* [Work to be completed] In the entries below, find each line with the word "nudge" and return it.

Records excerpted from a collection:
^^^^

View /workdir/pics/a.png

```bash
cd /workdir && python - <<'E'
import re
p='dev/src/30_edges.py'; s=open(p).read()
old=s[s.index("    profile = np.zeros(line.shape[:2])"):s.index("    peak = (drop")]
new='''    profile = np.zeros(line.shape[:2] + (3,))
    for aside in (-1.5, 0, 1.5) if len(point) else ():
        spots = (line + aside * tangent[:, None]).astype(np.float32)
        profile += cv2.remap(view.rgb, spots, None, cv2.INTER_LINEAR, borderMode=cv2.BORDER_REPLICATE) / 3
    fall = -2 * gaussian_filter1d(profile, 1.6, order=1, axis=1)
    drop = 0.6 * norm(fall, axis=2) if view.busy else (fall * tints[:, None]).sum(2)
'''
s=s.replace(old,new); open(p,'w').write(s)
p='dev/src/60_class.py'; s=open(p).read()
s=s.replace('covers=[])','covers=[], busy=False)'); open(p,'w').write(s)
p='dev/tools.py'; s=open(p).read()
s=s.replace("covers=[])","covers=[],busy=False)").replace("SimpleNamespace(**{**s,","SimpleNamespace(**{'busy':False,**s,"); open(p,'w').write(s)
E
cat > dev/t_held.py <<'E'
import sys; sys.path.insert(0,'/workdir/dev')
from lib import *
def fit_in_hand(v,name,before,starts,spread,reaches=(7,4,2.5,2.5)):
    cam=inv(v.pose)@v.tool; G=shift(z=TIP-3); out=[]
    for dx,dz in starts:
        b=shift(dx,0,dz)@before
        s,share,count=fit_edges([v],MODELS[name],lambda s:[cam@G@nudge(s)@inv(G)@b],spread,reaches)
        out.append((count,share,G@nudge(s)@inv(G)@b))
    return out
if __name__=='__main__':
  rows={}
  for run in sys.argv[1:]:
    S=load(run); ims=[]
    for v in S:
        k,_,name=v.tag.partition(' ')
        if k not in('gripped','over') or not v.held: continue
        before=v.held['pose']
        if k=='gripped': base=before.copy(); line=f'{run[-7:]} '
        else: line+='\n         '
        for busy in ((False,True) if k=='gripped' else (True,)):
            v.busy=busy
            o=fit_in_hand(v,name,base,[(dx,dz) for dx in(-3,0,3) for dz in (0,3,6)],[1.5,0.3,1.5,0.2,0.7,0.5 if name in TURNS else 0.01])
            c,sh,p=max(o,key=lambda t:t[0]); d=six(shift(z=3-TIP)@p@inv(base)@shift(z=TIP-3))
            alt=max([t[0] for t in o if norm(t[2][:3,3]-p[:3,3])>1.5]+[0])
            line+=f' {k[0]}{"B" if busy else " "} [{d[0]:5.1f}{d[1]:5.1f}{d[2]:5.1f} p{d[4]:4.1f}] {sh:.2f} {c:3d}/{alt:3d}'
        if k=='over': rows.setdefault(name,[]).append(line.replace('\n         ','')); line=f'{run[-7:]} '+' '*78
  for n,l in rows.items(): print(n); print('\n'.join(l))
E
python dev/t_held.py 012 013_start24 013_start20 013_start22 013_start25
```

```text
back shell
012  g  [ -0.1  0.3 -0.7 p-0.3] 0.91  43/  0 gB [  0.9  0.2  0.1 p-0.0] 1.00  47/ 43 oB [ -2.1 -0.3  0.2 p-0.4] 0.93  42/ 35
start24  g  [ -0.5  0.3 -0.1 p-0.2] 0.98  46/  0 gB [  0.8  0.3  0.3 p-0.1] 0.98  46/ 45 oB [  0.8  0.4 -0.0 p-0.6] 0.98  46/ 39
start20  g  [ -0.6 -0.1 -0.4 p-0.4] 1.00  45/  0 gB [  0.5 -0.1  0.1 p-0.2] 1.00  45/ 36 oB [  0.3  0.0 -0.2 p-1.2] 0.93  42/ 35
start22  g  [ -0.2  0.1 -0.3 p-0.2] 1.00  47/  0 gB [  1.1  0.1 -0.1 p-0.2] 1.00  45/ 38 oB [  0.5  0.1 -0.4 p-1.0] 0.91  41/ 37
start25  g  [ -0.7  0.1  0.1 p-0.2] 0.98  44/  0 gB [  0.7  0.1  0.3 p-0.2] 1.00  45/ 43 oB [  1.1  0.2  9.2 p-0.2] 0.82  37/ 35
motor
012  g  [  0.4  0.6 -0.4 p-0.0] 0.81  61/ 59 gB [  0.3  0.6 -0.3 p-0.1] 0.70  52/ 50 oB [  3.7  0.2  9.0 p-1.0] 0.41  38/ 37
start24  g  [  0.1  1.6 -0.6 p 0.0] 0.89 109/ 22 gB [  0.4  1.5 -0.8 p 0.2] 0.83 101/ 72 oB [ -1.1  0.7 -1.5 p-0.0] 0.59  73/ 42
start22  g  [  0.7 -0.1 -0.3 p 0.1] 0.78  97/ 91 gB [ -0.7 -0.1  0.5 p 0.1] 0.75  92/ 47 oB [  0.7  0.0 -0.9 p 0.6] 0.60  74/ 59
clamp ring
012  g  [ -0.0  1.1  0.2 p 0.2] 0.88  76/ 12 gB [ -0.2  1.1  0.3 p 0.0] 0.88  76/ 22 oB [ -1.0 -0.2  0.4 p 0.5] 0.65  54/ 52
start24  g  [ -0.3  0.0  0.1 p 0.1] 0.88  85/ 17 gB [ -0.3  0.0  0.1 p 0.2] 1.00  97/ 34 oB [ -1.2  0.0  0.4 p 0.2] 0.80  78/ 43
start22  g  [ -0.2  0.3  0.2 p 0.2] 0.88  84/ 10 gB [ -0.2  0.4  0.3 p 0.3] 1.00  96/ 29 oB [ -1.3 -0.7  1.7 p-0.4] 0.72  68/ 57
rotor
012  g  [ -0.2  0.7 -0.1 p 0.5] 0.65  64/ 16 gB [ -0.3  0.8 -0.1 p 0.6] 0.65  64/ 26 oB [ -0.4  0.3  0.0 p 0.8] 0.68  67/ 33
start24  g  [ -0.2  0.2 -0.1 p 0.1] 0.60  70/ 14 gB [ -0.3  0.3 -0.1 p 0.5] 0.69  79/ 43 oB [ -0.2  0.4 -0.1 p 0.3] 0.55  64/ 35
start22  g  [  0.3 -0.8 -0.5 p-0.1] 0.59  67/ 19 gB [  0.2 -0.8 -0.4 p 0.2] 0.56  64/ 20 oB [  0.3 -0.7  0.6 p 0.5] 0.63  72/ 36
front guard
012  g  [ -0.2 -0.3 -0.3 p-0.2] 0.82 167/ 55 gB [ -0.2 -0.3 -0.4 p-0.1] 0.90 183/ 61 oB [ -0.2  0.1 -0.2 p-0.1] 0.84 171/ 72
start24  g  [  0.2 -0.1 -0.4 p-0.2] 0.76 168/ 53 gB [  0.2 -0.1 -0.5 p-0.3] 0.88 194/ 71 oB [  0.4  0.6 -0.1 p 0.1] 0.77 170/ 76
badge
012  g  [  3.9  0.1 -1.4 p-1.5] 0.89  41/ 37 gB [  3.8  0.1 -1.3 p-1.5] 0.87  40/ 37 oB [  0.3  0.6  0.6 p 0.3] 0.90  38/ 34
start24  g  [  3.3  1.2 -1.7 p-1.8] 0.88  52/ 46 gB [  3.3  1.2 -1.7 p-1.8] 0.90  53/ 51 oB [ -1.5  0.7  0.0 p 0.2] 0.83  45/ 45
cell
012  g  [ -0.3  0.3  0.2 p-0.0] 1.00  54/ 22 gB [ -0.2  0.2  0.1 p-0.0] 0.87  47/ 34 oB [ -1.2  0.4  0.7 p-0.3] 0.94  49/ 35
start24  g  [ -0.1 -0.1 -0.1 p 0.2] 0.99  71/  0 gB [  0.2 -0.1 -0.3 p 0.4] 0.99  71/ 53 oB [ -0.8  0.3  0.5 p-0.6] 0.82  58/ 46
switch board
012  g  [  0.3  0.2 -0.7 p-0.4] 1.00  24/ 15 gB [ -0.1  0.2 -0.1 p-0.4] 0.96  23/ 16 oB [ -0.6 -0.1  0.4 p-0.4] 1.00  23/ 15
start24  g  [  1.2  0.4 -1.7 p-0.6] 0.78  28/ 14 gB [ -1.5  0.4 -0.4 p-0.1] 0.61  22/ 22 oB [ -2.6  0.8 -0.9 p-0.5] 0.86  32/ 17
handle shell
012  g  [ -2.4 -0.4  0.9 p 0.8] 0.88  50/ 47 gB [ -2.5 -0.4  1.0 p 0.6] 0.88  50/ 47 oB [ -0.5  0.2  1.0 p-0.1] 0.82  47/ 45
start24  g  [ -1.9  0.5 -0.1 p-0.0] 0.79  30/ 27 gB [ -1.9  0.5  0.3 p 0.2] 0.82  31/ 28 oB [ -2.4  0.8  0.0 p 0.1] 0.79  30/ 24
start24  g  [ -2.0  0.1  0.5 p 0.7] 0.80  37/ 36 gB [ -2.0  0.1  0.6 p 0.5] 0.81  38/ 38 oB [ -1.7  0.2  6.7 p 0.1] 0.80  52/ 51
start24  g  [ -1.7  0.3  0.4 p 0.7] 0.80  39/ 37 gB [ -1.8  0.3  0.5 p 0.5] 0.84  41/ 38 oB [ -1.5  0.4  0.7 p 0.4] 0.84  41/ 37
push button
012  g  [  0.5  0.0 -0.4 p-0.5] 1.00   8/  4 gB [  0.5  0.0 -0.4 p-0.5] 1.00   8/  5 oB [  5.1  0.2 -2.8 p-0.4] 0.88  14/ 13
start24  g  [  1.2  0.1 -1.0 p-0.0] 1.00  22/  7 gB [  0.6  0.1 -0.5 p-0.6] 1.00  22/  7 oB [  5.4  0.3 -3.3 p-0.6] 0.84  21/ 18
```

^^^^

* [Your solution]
        s,share,count=fit_edges([v],MODELS[name],lambda s:[cam@G@nudge(s)@inv(G)@b],spread,reaches)
        out.append((count,share,G@nudge(s)@inv(G)@b))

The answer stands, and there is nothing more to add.